The survey shows the most significant growth in the Asia-Pacific region, particularly the North Asian countries of China, Japan, and Korea. Each country will see a more than 50 percent increase in net portfolio size over the next three years. Emerging markets in Central and Eastern Europe and the Middle East should also experience strong portfolio growth. In the Americas, Latin and South American growth reflects the emerging market dynamic.

The relative immaturity of these markets and lesser transparency will challenge corporate occupiers. Compare Figures 2 and 3 of Jones Lang LaSalle's Real Estate Transparency Survey, which illustrates global market transparency. Markets in which respondents are pursuing growth are also markets with low transparency. Speed to market is predictably slower in opaque markets, barriers to entry are higher, and routes to market exit are complex and costly.

The need to deliver a platform for growth in idiosyncratic real estate markets will pressure CRE teams in the medium-term. The pursuit of growth in these markets will expose the organization to opaque real estate markets. The CRE team will be required to inform the business of the practicalities of expanding in an emerging market and how to mitigate risk.

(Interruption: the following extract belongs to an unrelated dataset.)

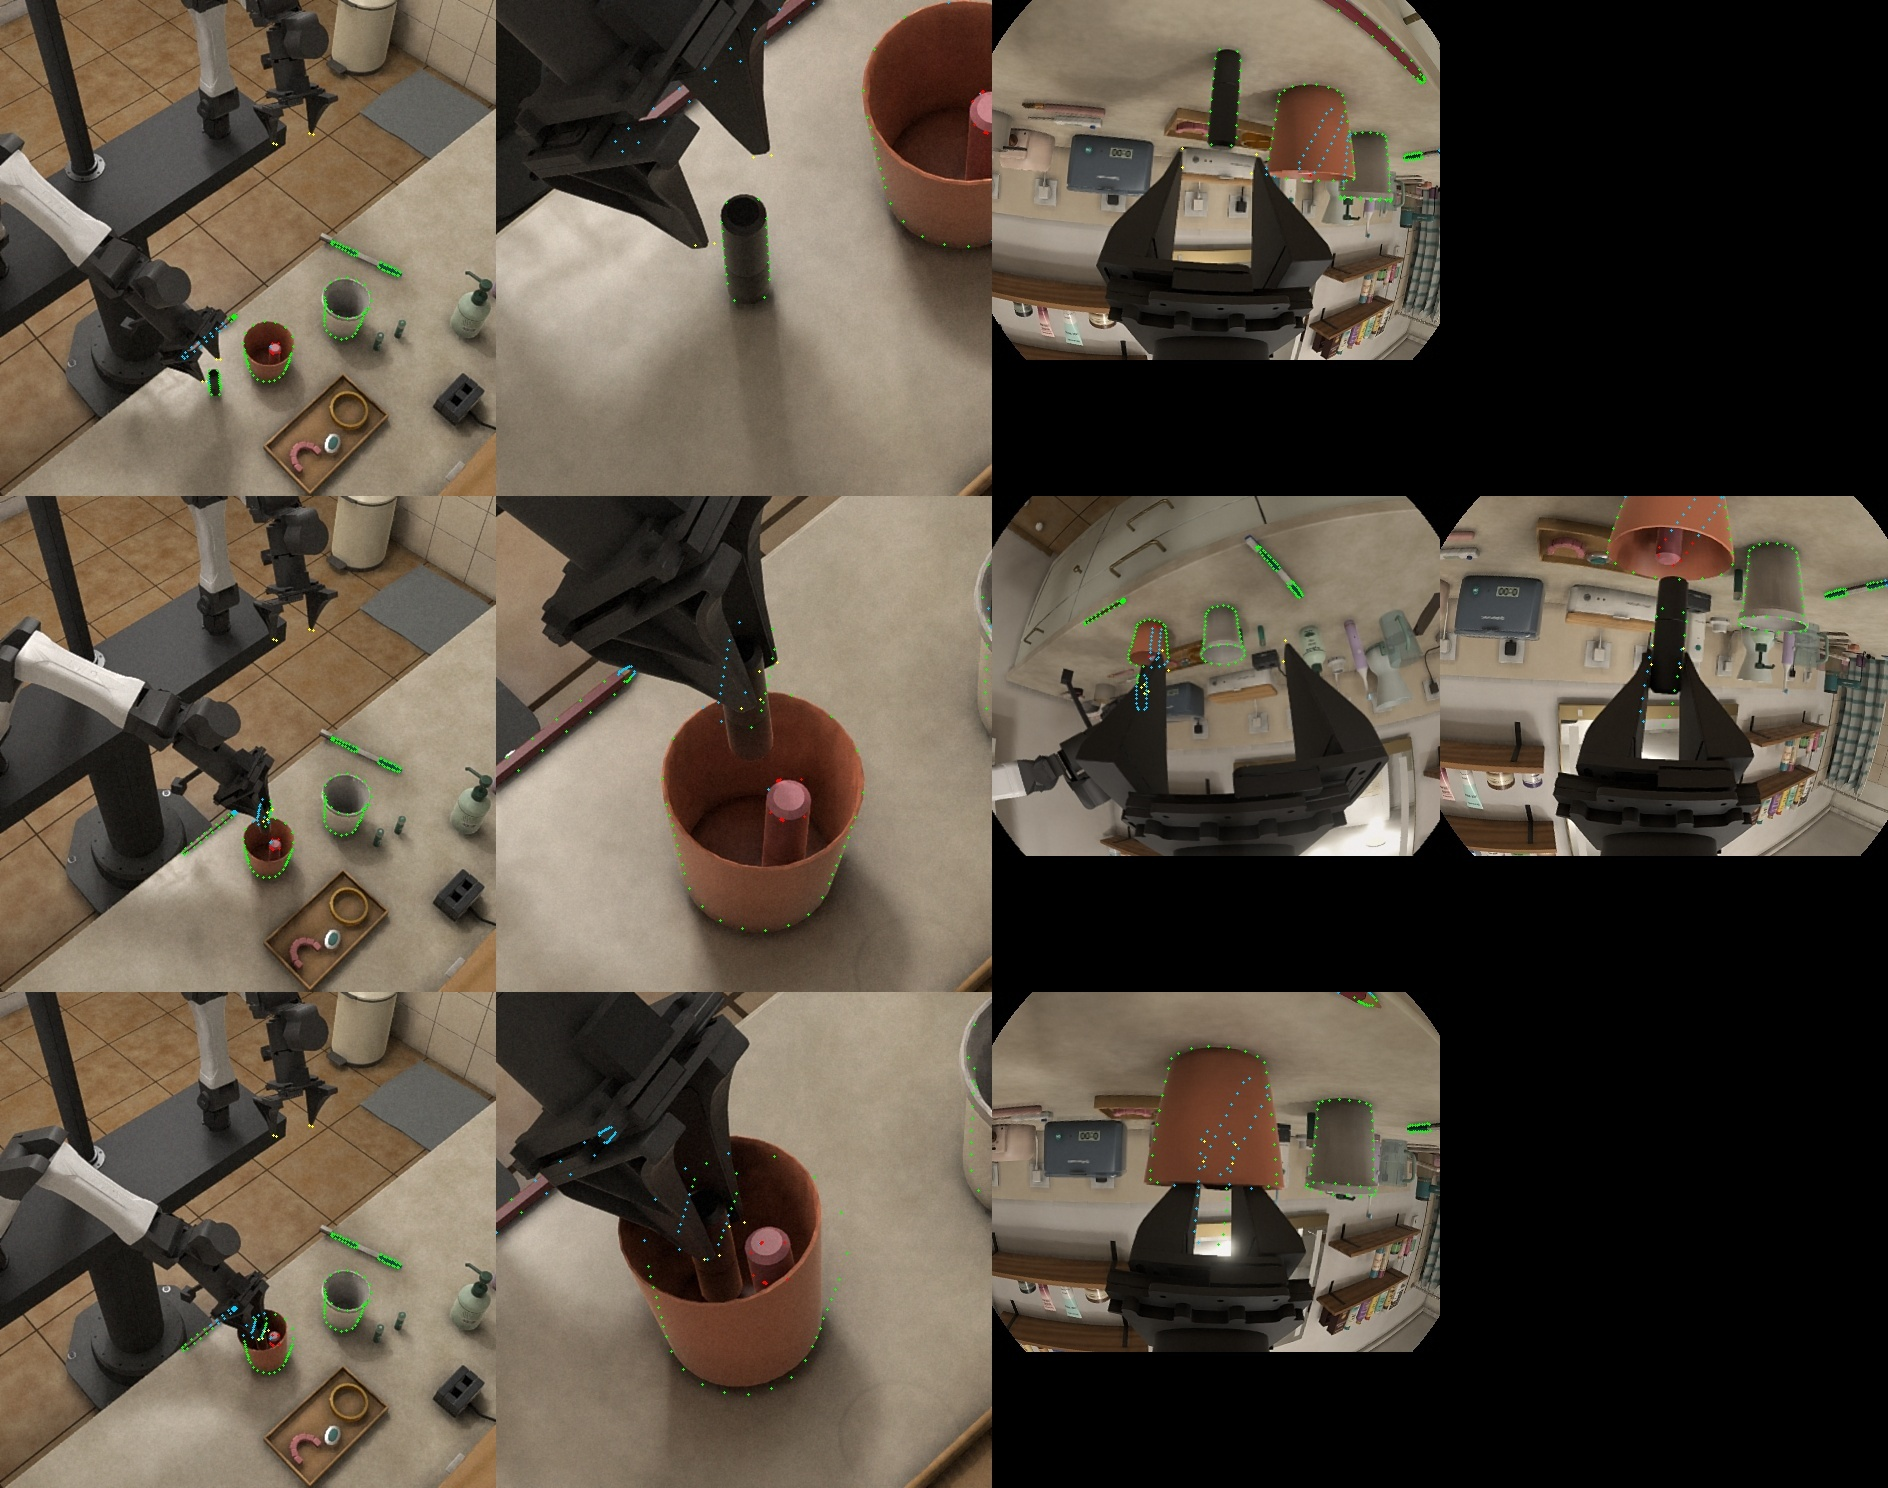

In stark contrast to the emerging markets, survey respondents indicate that the United States and Western Europe will experience a net reduction in overall portfolio size over the next three years. This downsizing is already under way in mature Western markets, where corporate occupiers have sought portfolio consolidation over the last 18-24 months and released surplus space back into the market, driving European and U. S vacancy rates to record highs. Further rationalization and consolidation will characterize portfolio initiatives in these locations for many years.